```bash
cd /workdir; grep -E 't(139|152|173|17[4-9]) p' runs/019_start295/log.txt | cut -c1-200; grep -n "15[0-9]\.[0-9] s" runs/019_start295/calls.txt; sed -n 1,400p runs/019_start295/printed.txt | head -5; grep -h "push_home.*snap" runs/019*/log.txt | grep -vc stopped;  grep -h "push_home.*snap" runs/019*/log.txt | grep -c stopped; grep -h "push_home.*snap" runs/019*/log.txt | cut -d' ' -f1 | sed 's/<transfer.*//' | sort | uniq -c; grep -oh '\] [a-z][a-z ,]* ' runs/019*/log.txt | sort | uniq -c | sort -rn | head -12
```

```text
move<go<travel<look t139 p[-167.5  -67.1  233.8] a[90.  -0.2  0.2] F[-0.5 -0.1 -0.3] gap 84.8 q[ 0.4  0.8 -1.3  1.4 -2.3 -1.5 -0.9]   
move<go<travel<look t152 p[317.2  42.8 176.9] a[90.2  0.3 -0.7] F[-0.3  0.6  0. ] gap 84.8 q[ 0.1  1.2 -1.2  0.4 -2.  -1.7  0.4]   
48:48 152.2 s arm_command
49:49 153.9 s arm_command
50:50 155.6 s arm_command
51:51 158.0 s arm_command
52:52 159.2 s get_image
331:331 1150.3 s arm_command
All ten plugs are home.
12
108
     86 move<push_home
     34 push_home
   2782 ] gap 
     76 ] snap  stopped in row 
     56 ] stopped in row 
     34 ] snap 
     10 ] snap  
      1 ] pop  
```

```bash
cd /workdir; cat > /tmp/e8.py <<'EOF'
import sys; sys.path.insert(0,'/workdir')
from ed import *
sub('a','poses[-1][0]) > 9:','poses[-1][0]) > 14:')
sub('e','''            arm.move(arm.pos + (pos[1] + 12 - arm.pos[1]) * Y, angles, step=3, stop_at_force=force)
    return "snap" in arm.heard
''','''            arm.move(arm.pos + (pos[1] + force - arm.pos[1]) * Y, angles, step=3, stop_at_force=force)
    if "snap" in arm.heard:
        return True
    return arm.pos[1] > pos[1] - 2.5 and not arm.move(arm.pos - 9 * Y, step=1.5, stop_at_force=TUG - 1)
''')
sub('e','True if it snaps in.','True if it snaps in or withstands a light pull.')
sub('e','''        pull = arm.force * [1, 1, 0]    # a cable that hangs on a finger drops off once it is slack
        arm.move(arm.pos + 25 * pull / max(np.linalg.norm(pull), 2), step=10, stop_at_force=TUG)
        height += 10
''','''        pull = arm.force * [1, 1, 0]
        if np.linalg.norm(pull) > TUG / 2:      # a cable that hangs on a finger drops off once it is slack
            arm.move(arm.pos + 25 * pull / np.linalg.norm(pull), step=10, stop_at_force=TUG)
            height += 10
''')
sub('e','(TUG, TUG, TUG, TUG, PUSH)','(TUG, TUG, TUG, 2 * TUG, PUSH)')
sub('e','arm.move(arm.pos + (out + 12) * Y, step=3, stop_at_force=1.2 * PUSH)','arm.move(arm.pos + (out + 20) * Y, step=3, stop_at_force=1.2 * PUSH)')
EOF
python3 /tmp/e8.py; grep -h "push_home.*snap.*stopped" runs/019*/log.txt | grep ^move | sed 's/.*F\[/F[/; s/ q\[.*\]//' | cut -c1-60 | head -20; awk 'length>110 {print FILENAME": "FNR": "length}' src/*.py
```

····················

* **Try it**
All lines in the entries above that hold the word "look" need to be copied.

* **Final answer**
move<go<travel<look t139 p[-167.5  -67.1  233.8] a[90.  -0.2  0.2] F[-0.5 -0.1 -0.3] gap 84.8 q[ 0.4  0.8 -1.3  1.4 -2.3 -1.5 -0.9]   
move<go<travel<look t152 p[317.2  42.8 176.9] a[90.2  0.3 -0.7] F[-0.3  0.6  0. ] gap 84.8 q[ 0.1  1.2 -1.2  0.4 -2.  -1.7  0.4]   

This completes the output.